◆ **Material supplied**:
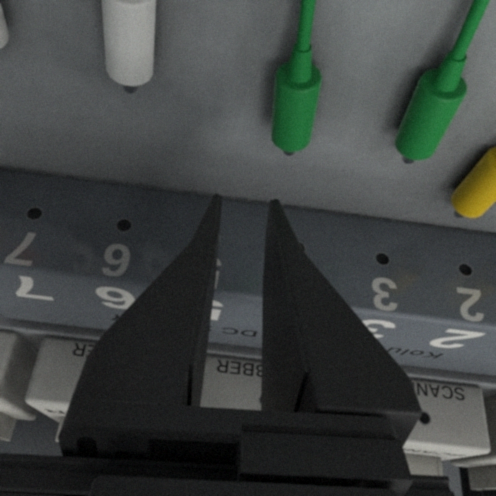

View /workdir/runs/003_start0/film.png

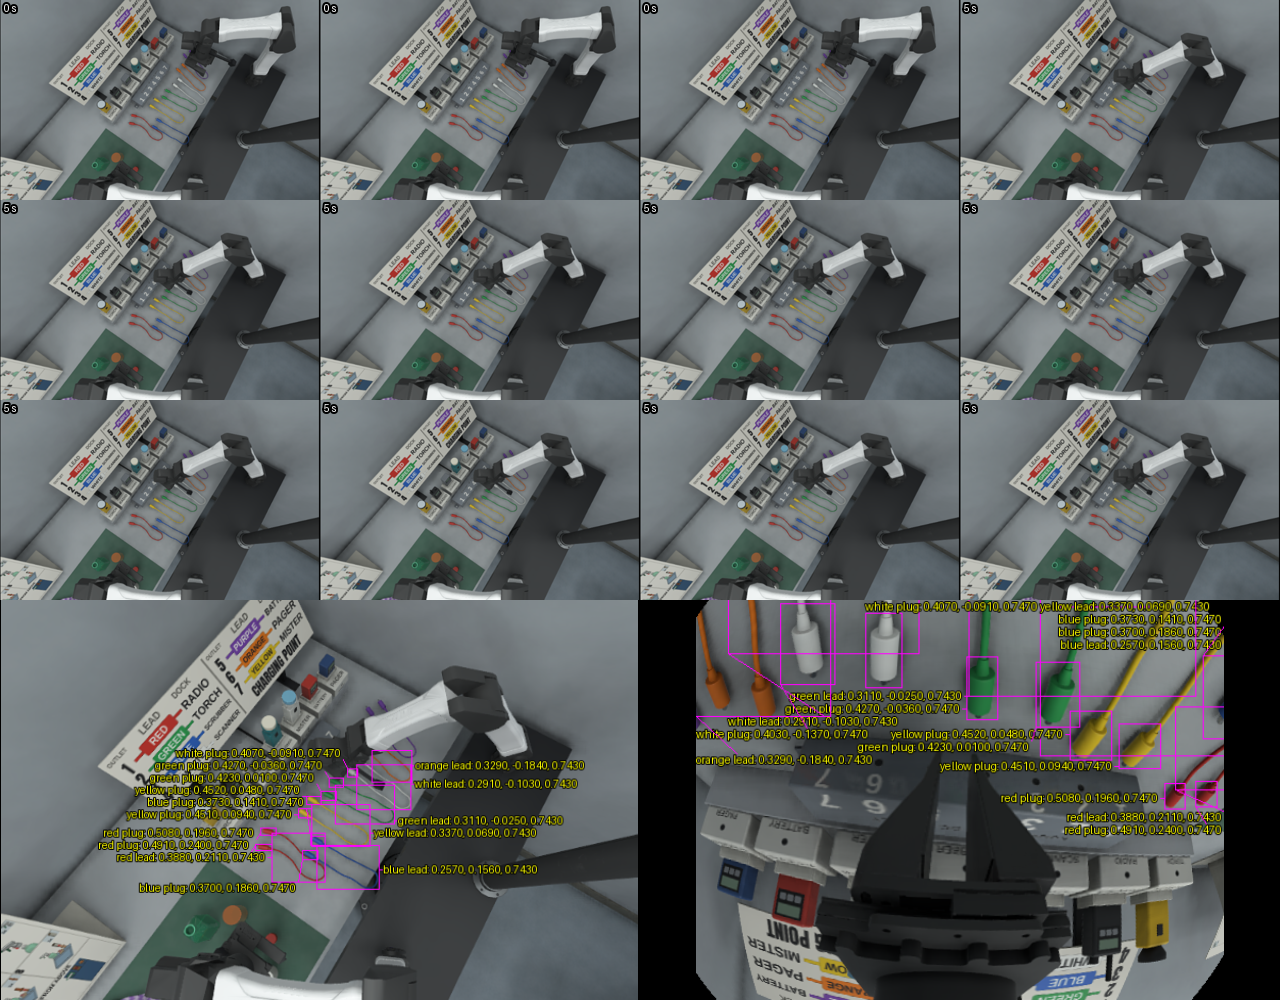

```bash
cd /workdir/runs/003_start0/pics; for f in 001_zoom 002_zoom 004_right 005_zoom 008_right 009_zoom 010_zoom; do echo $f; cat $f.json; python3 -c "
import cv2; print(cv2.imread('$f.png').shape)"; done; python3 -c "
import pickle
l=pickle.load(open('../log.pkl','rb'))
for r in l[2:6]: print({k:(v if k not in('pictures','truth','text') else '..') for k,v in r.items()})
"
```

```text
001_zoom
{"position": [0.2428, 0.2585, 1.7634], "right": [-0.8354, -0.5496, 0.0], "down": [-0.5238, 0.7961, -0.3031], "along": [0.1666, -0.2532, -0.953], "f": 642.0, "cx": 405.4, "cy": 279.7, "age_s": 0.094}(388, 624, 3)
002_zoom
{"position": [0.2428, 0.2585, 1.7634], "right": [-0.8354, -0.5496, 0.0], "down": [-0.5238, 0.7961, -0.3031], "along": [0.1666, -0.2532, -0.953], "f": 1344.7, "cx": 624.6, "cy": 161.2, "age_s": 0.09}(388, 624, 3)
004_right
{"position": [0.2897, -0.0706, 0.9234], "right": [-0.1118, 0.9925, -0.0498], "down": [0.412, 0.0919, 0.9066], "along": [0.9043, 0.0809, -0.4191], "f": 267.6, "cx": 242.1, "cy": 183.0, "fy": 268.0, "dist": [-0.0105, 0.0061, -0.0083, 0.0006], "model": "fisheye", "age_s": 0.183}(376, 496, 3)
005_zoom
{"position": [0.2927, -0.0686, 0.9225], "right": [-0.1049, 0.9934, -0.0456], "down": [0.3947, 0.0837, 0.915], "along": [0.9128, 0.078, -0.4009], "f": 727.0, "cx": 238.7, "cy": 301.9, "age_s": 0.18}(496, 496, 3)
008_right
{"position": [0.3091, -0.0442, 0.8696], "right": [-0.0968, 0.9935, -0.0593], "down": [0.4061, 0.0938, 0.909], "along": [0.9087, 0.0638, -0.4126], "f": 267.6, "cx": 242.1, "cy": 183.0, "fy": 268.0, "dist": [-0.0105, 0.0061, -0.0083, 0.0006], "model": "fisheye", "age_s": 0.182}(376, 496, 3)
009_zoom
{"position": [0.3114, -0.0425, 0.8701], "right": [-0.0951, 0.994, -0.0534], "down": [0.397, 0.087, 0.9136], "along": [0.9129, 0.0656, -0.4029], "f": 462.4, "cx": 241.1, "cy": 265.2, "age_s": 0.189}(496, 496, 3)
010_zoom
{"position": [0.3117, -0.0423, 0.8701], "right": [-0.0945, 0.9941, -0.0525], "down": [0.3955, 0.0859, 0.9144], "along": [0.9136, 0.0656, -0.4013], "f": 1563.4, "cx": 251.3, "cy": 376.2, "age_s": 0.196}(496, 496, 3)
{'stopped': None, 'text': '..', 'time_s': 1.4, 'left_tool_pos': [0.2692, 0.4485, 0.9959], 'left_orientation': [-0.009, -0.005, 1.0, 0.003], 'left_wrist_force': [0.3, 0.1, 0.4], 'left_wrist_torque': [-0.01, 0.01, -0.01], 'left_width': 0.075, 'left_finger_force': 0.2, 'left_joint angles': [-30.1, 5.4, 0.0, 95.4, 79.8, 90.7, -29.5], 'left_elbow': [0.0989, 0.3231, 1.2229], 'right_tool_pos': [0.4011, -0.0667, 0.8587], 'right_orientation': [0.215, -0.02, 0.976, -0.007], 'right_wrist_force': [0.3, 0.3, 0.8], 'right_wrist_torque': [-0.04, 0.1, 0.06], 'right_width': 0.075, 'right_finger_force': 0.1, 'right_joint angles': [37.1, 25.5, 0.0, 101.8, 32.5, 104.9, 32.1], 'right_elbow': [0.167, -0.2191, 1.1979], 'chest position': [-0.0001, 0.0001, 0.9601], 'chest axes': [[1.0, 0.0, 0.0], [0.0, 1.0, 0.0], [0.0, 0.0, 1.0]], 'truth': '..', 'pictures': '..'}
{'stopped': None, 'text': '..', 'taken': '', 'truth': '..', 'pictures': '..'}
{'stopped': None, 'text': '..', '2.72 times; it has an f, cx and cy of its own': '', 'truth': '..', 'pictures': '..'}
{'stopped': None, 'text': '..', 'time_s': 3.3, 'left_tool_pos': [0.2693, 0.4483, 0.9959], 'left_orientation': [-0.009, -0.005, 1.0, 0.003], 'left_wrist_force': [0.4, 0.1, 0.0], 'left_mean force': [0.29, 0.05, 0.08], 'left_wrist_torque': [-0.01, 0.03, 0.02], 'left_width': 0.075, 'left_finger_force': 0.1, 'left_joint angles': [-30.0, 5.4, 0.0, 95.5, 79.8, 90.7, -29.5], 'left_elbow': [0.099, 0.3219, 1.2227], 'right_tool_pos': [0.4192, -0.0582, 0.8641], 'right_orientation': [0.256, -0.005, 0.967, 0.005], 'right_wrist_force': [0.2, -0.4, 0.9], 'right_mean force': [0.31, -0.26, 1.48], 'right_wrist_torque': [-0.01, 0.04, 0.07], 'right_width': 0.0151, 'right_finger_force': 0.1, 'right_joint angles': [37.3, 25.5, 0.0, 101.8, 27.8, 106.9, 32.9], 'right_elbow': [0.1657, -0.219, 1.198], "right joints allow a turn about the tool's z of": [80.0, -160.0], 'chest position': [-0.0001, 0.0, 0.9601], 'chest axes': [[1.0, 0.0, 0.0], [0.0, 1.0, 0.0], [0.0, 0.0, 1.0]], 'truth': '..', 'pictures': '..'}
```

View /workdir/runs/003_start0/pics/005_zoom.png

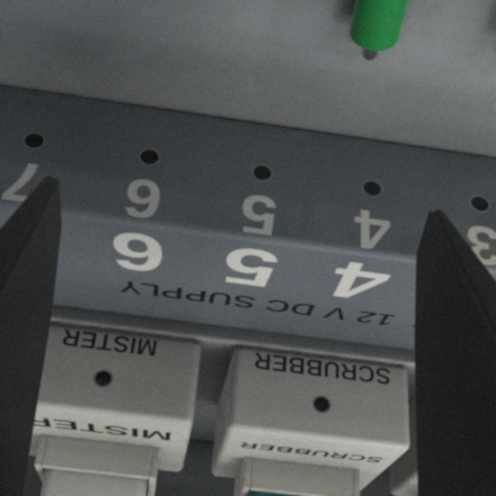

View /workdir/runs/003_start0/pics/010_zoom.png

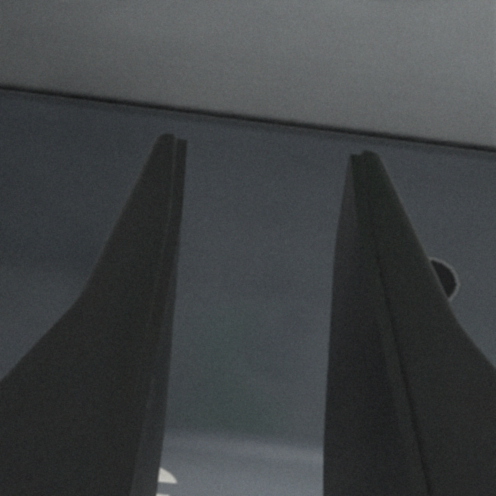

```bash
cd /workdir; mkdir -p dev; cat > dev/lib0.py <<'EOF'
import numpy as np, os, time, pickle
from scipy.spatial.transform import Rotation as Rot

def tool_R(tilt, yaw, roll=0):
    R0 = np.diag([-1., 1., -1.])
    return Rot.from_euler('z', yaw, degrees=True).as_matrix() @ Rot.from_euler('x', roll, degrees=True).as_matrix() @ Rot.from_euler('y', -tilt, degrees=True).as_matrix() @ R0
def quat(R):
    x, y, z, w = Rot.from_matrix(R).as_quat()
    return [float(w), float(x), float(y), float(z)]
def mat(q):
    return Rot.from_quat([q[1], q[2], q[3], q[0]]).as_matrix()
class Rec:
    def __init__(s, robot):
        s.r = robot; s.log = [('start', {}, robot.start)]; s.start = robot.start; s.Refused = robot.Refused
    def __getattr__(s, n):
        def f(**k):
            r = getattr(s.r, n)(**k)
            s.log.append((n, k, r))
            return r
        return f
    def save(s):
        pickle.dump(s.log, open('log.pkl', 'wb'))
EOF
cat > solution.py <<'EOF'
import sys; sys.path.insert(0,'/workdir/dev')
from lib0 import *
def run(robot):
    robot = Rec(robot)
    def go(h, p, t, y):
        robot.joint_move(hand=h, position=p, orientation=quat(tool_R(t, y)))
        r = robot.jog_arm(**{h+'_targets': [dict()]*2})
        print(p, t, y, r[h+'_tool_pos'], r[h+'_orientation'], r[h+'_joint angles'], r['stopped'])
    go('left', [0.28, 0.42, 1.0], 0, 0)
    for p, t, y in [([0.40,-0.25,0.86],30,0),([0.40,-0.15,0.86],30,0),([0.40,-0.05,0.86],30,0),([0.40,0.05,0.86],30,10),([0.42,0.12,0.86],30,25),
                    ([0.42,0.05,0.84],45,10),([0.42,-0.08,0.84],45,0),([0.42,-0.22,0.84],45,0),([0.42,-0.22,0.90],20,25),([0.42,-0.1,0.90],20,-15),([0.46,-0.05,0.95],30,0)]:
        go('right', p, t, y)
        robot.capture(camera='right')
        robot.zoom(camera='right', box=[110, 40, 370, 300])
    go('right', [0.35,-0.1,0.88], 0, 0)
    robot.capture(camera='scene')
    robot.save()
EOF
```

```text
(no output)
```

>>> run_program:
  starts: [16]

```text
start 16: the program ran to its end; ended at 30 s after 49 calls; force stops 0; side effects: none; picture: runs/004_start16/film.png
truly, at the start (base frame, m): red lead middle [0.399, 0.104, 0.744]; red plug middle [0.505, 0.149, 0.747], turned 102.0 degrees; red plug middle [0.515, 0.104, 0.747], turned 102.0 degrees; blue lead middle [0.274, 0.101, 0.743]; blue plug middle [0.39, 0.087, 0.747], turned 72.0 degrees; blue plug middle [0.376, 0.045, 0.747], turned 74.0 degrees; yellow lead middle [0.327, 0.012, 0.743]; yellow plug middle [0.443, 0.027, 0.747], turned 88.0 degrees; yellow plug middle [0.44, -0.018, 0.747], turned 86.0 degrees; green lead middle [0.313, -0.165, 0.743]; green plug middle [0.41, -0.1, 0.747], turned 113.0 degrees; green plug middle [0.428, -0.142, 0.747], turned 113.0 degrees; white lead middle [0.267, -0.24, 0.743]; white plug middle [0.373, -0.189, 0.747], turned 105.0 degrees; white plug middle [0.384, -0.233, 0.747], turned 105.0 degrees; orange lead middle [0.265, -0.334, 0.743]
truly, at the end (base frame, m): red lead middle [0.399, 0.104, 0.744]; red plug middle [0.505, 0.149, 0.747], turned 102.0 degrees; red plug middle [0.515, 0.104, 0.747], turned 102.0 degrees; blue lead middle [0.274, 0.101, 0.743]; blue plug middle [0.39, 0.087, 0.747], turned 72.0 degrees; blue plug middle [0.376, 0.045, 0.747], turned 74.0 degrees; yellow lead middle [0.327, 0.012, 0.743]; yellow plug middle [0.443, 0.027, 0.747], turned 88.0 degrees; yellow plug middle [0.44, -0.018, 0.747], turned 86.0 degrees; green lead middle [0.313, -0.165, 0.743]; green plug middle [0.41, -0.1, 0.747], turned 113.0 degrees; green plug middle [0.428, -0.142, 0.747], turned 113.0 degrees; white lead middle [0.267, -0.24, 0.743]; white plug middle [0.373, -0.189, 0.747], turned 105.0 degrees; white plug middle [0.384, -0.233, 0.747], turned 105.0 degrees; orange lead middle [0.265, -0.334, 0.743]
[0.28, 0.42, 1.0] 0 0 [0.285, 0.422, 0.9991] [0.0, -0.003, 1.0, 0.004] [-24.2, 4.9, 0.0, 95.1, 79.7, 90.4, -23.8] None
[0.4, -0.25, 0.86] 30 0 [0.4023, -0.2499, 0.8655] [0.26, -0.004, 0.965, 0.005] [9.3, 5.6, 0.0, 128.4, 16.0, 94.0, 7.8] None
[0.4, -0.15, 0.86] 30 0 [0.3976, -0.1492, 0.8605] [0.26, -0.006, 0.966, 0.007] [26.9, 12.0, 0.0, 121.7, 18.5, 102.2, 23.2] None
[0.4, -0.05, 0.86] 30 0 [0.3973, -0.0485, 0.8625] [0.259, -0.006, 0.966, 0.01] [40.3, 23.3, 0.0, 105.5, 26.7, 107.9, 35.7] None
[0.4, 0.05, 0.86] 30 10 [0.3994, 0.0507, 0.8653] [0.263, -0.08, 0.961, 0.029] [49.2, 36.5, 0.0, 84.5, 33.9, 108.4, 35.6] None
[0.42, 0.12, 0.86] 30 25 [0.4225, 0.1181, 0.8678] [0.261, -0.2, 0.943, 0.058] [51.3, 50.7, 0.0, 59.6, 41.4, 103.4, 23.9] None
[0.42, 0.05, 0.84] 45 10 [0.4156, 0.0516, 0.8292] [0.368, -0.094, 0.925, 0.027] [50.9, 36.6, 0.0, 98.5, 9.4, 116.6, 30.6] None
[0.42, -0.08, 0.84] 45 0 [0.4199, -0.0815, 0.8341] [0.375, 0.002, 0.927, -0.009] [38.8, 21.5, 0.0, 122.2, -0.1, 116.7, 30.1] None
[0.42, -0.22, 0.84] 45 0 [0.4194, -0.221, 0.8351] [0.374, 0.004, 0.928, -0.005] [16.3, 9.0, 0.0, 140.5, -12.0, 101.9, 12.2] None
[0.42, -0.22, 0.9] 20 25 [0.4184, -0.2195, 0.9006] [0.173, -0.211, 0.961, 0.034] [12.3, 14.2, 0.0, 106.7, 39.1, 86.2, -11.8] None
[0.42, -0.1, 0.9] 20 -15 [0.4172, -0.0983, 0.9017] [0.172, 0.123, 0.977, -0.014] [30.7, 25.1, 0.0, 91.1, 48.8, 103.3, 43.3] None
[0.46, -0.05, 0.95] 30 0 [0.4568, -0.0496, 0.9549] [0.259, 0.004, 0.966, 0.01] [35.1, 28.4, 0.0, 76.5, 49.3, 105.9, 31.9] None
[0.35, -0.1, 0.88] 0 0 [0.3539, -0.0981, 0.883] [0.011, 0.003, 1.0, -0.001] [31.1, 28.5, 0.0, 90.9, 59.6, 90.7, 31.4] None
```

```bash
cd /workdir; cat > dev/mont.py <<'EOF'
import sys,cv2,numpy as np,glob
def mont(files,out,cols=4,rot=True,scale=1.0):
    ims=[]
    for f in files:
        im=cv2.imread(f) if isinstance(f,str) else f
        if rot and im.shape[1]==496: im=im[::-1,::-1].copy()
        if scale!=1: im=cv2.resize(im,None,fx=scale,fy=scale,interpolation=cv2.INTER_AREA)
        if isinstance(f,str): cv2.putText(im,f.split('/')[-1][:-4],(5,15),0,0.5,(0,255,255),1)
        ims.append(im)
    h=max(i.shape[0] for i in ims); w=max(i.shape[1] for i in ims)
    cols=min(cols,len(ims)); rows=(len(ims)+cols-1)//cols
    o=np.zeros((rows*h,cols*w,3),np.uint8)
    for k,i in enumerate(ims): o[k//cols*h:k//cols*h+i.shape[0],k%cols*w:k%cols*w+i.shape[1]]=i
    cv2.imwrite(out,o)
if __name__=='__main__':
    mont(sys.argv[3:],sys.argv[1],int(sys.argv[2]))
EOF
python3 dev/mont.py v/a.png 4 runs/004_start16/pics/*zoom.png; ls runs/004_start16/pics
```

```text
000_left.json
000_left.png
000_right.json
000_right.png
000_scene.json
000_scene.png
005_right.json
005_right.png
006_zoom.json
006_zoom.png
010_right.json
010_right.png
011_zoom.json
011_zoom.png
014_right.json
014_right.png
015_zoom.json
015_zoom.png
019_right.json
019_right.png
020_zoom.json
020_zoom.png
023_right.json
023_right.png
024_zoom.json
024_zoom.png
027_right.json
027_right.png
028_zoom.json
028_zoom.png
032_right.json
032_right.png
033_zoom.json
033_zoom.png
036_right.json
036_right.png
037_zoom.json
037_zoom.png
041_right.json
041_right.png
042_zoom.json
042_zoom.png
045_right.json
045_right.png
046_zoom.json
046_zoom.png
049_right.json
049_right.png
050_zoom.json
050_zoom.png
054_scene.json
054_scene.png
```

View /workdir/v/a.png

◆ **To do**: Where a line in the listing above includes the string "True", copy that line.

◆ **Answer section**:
    return Rot.from_euler('z', yaw, degrees=True).as_matrix() @ Rot.from_euler('x', roll, degrees=True).as_matrix() @ Rot.from_euler('y', -tilt, degrees=True).as_matrix() @ R0
def mont(files,out,cols=4,rot=True,scale=1.0):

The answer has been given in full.